Graça Machel calls for a concerted international effort to increase climate financing and advance climate justice.
Two years ago, tropical Cyclones Idai and Kenneth swept through Mozambique, Zimbabwe and Malawi in Southern Africa, causing devastating flooding and affecting over three million people. The haunting helicopter views of the devastation that hit the city of Beira will stay with me forever.
The television news crews have moved on, but two years later, the loss and damage wrought by Cyclones Idai and Kenneth are still ever-present. Tens of thousands of women and children still reside in temporary resettlement camps, slowly rebuilding their lives and livelihoods against the odds amid the health crisis and economic shocks triggered by COVID-19. Since Cyclone Idai first struck in 2019, Mozambique alone has been hit with numerous back-to-back severe weather events-- namely Tropical Storm Chalane in December 2020, Cyclone Eloise in January 2021 and Cyclone Guambe in February 2021-- leaving untold damage to millions of lives and livelihoods in their wake.
These extreme weather events are becoming more frequent, more severe and more damaging. However, the changes in these devastating weather patterns are not ‘natural disasters’, but rather the result of increasing global temperatures and warming oceans - an outcome of the human-made climate crisis.
The economic blows of COVID-19 combined with the accelerating effects of climate change create a perfect storm for climate vulnerable countries—impacting of course, women and children, the hardest.
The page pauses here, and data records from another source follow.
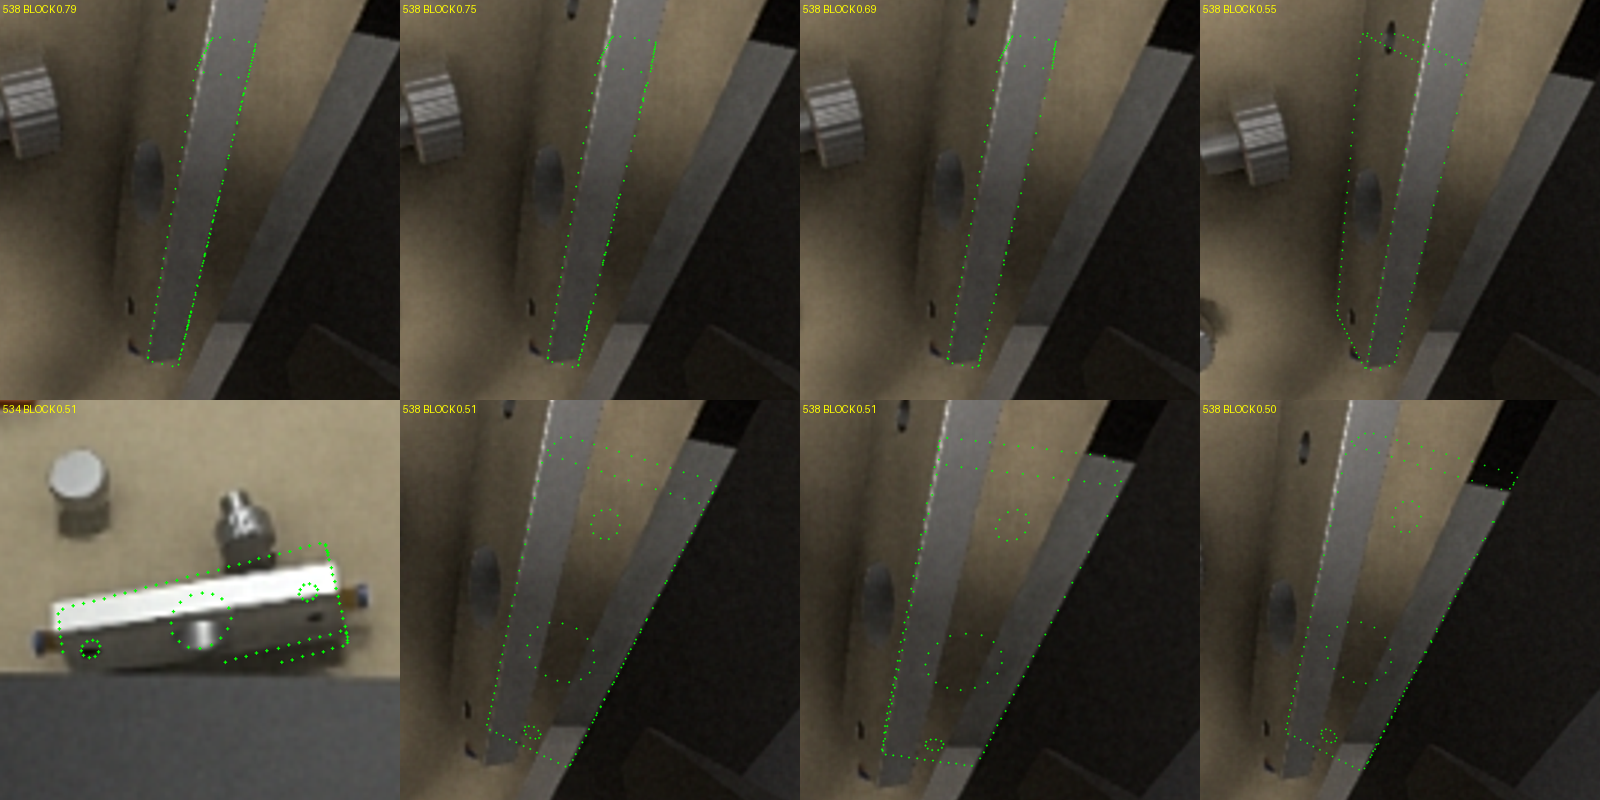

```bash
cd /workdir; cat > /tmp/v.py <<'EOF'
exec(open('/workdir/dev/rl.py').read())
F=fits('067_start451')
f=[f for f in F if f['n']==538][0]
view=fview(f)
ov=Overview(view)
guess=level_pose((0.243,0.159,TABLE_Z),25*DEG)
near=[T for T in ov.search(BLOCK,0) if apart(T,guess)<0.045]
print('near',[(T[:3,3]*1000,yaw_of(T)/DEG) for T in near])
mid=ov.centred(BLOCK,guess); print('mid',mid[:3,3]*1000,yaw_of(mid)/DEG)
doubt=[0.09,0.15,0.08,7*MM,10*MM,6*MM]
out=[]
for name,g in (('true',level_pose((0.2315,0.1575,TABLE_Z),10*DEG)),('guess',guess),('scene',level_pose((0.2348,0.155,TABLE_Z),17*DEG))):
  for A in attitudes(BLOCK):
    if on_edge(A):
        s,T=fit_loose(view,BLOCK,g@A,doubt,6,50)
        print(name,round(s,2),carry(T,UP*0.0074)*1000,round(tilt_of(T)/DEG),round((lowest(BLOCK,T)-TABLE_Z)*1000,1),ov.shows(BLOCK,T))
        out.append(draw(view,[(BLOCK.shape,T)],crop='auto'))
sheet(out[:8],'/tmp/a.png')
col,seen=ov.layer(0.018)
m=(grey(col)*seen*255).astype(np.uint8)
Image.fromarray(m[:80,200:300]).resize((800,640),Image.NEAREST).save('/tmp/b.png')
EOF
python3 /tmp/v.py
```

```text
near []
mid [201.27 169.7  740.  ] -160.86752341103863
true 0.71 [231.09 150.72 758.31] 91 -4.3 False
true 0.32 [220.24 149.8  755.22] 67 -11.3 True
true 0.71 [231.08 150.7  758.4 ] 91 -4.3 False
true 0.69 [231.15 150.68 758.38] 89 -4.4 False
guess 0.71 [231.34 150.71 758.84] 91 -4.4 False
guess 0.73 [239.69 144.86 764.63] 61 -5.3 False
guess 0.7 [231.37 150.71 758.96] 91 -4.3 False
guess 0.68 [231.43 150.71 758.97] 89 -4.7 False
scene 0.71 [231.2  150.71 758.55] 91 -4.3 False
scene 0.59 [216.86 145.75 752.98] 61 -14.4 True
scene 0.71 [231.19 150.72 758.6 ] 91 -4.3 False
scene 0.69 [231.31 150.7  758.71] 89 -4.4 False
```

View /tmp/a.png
The unfair burden of climate change falls heaviest on those least able to shoulder its weight.
The economies of the Global South are being battered from all sides with waning foreign investment, prohibitive access to international capital markets and shrinking aid budgets. The international aid cuts currently being considered by the United Kingdom, for example, simply add to the already desperate state of affairs. Without a concerted international effort to increase financing and advance climate justice, how can these nations invest in any kind of green and resilient recovery?
It is imperative that international agreement for credible measures give developing nations sufficient fiscal breathing space to both weather the COVID-19 crisis and take meaningfully climate action. This can come through a combination of debt relief and an injection of fresh liquidity via Special Drawing Rights (SDRs) from the International Monetary Fund. I welcome the recent support from IMF Managing Director Kristalina Georgieva for new $650 million SDR allocation according to need, and urge member states agree to this step at the IMF Executive Board meeting in June.
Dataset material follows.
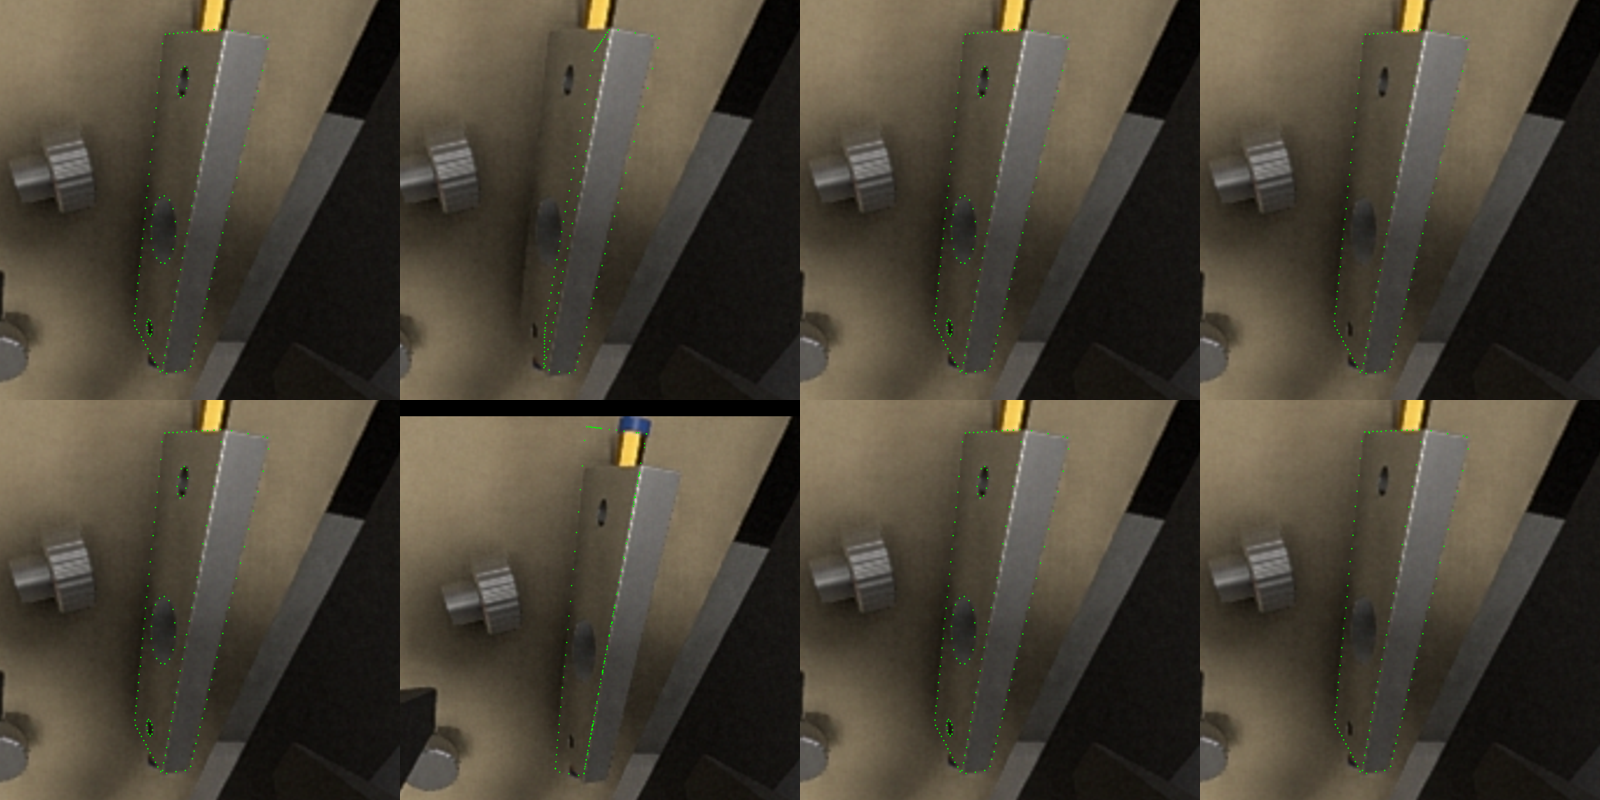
Vulnerable countries are critical for success at the COP26 summit in Glasgow this November. Yet since COVID-19 hit, their voices have been overtaken by their struggle to stay afloat in the face of multiple and acute public health and socio-economic crises.
A critical opportunity lies ahead at the Climate and Development Ministerial hosted by the UK on March 31 in its role as host of COP 26. As COP President, the UK must play a serious role not just in creating important spaces for dialogue, but also showing leadership and setting an example to restore eroding trust. Accountability mechanisms must be put in place to ensure targets are set and agreements are fulfilled.
We have already seen the dangerous effects of “vaccine nationalism” on the global efforts to tackle COVID-19 in a comprehensive, effective and sustainable fashion. It would be unforgivable if a similar approach takes hold in the climate sphere, and this is why the UK as COP host needs to step up and show courageous leadership.
One issue that needs to be urgently addressed is delivery of the promised climate finance. Recycling promises with no implementation is unacceptable. In 2009, industrialised nations pledged to help the poorest by mobilising $100 billion each year by 2020. Every year since, these countries have renewed their promise, but so far failed to deliver.
As COP host and G7 President in 2021, the UK is uniquely placed to galvanise wealthy countries to step up their support, particularly to help the poorest adapt.
Our most effective defence is to avoid the worst impacts of climate change, by urgently cutting global emissions. Those most responsible, both high-emitting countries and polluting companies have a critical role to play in committing by COP26 to reduce emissions in line with the science - and showing they are serious about transforming economies and business models.
When Idai struck Southern Africa in 2019, United Nations Secretary General António Guterres described it as “another alarm bell” sounding out a warning on climate change. That bell rings shrilly every day for the most under-resourced in our world. There is no more time for lethargy by governments and the private sector. The time for meaningful climate justice action is now.